Die Kir­che hat das Mar­ke­ting erfun­den! Das Kreuz hat welt­weit eine Wie­der­erkenn­bar­keit wie kein ande­res Logo. Die Glo­cken, die Gesän­ge, der Weih­rauch, die Hos­ti­en, der Wein – mul­ti­sen­sua­les Bran­ding at its best! Und haben Sie die Beer­di­gung am Sams­tag ver­folgt? Gegen sol­che spek­ta­ku­lä­ren Insze­nie­run­gen mit all den präch­ti­gen Klei­dern und Ritua­len kön­nen die Schau­en in Paris und Mai­land ein­pa­cken. Eine Gäs­te­lis­te wie der Vati­kan hät­te Anna Win­tour ver­mut­lich ger­ne für ihre Met Gala.

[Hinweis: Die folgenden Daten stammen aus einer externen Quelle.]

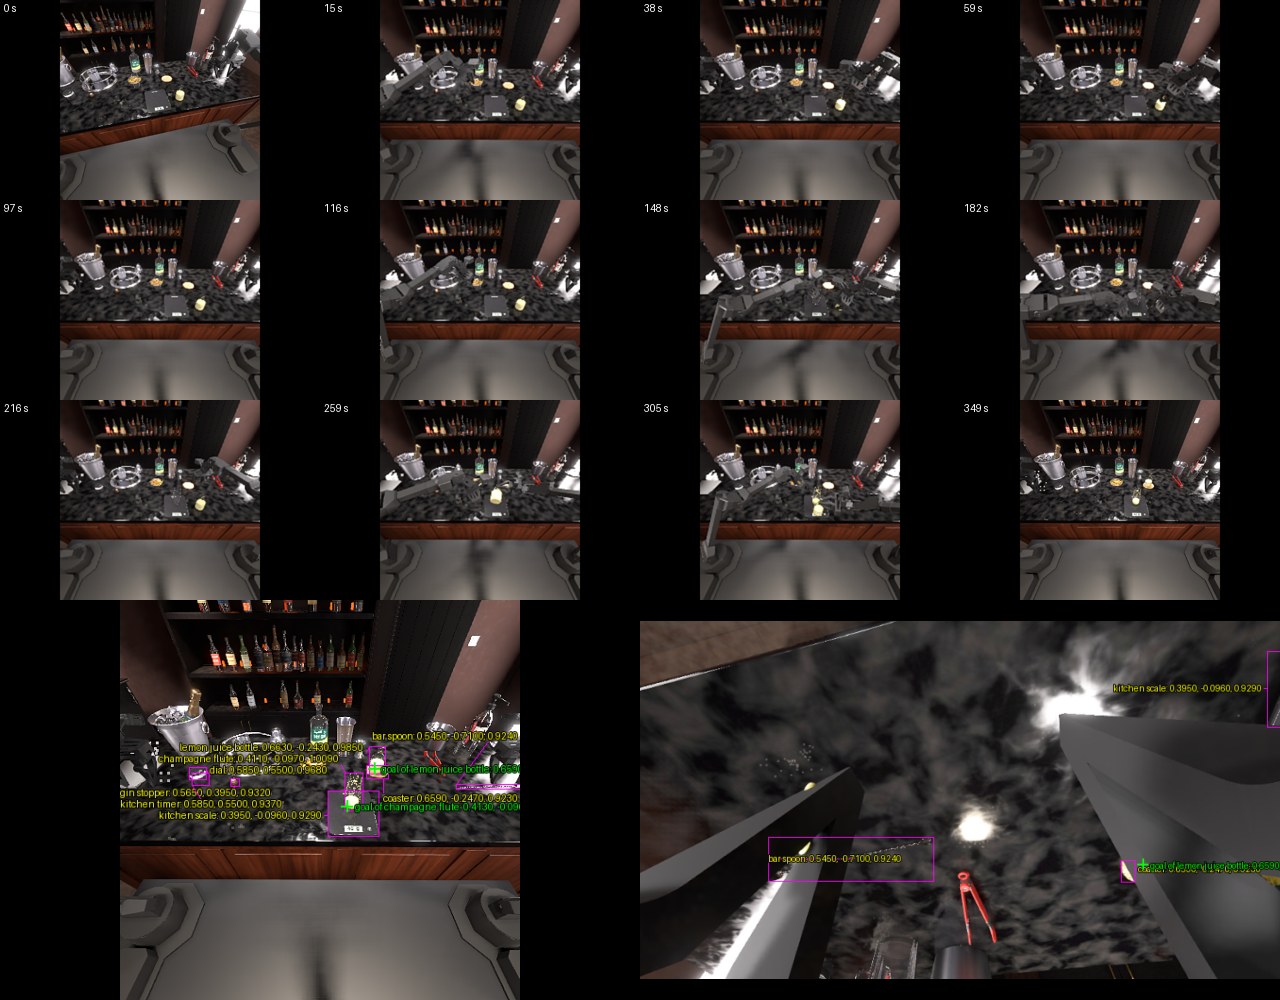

Die Vogue-Che­fin hat vor ein paar Jah­ren im Metro­po­li­tan Muse­um eine gro­ße Aus­stel­lung zum The­ma Reli­gi­on und Mode orga­ni­siert. Bei "Hea­ven­ly Bodies" gab es Ent­wür­fe von berühm­ten Cou­turies zu sehen, die vom Katho­li­zis­mus inspi­riert wur­den.

Kopiert wird in der Mode nicht erst seit H&M.

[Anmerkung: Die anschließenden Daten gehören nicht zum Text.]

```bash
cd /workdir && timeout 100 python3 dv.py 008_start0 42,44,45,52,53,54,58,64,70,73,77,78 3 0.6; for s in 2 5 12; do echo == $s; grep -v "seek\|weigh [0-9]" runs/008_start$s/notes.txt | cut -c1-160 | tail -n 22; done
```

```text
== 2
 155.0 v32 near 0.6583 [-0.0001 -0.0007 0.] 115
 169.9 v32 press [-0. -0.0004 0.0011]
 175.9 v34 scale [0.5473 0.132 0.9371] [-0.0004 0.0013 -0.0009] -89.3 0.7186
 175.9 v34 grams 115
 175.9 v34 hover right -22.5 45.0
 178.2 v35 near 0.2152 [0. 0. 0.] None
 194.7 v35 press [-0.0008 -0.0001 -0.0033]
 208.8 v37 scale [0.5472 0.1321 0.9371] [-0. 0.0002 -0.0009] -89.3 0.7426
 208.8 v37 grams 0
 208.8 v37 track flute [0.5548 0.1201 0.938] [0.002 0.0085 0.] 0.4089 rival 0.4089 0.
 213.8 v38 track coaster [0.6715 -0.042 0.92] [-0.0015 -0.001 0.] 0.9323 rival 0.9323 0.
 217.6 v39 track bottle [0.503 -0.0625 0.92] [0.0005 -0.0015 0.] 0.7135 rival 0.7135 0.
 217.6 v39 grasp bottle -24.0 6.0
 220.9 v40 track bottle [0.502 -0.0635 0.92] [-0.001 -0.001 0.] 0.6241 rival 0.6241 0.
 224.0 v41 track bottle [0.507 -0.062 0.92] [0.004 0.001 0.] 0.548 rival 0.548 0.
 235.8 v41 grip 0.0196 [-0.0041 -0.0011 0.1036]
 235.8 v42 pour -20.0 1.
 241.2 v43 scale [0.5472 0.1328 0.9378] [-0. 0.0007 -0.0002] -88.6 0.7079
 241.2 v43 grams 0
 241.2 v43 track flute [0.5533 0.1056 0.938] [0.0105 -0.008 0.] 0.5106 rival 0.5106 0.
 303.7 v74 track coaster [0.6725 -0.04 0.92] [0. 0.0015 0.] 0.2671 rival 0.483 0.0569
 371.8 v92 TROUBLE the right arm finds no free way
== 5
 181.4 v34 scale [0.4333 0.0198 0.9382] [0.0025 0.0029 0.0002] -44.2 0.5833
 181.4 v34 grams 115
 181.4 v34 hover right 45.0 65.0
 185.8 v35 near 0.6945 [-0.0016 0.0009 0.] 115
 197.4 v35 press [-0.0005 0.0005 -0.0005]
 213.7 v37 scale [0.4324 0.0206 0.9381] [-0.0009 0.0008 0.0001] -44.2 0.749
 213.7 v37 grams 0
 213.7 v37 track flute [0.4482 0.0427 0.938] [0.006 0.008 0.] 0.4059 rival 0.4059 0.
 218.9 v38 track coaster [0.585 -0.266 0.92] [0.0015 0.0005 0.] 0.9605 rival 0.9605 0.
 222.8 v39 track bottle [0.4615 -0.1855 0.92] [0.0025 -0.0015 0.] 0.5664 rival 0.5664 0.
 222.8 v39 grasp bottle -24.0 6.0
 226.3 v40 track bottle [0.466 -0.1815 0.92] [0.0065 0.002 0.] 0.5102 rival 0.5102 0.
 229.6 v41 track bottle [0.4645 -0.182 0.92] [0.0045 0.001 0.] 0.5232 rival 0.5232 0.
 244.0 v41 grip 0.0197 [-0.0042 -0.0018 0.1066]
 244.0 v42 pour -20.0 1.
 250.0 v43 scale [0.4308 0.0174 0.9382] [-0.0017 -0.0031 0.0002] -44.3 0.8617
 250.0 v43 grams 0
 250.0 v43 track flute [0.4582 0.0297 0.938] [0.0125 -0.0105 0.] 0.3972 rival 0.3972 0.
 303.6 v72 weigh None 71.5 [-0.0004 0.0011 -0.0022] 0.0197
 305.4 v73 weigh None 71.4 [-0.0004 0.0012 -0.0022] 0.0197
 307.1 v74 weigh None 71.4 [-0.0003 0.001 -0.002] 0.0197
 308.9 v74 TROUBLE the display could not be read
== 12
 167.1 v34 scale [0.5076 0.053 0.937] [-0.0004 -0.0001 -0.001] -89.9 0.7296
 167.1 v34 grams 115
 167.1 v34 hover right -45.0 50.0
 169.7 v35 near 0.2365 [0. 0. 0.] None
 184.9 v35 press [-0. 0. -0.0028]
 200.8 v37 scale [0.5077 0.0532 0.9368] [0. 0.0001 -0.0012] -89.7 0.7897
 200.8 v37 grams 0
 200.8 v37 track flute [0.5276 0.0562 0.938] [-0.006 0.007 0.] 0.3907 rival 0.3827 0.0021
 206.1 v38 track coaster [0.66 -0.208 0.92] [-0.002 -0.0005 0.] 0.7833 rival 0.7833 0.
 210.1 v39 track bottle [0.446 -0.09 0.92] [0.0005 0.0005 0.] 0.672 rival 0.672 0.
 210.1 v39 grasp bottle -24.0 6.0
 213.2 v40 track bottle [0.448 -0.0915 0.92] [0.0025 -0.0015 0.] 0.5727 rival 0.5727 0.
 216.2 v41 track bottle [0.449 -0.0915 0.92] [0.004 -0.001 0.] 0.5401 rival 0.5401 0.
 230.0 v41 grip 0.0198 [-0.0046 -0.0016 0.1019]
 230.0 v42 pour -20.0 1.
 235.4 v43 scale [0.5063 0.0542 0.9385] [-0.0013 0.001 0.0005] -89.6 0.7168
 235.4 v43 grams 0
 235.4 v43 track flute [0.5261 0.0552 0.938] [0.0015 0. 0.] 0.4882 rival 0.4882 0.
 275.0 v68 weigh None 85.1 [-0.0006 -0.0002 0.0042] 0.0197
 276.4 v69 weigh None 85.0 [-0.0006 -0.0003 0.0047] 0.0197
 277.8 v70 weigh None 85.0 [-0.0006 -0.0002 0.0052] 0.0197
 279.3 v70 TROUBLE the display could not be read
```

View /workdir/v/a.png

Mode­leu­te haben zudem immer wie­der ver­sucht, die Kir­che für sich ein­zu­neh­men. Unver­ges­sen die Jog­ging­ho­se, die Ren­zo Rosso Fran­zis­kus bei einer Audi­enz über­reicht hat. War das nicht ziem­lich plum­pe PR?

Ich fand's nett von Ren­zo. Auch ein Papst hat schließ­lich mal Fei­er­abend. Viel wer­be­wirk­sa­mer dürf­ten die roten Schläpp­chen gewe­sen sein, die Bene­dikt XVI so ger­ne trug. Seit­her wis­sen wir: Nicht nur der Teu­fel trägt Pra­da! Das sicher ein­fluss­reichs­te Motiv aber war der KI-gene­rier­te Street­wear-Papst im wei­ßen Dau­nen­man­tel. Damit wur­de der gan­zen Welt klar, wel­che Revo­lu­ti­on mit der Künst­li­chen Intel­li­genz auf uns zurollt.

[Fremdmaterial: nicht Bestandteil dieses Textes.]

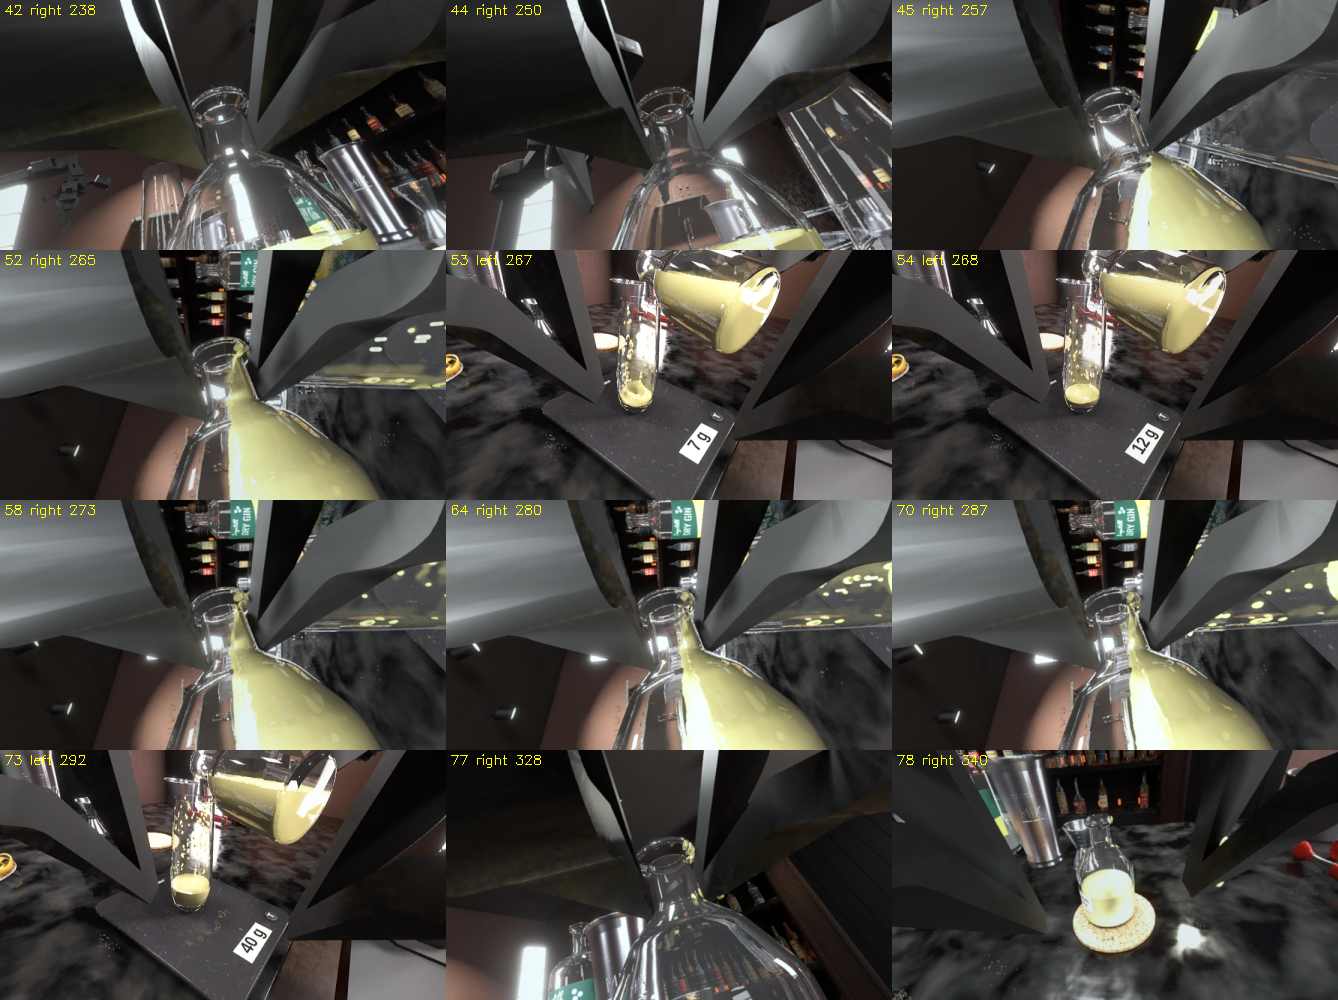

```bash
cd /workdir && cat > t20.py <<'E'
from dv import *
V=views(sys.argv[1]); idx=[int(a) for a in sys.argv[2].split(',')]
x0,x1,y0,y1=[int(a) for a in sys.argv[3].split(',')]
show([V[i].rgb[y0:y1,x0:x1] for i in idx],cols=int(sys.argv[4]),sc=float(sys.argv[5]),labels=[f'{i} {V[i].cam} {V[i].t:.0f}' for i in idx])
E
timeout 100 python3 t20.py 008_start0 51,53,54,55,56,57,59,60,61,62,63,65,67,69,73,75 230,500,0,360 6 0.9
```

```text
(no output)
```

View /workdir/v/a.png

Einen gro­ßen Unter­schied gibt es natür­lich schon, nicht wahr? Die Kir­che ver­folgt ideel­le und spi­ri­tu­el­le Moti­ve, Unter­neh­men haben dage­gen wirt­schaft­li­che Zie­le. 

Am Ende geht es bei­den um Wachs­tum. Die Kir­che braucht Schäf­chen, die Unter­neh­men Mäu­se.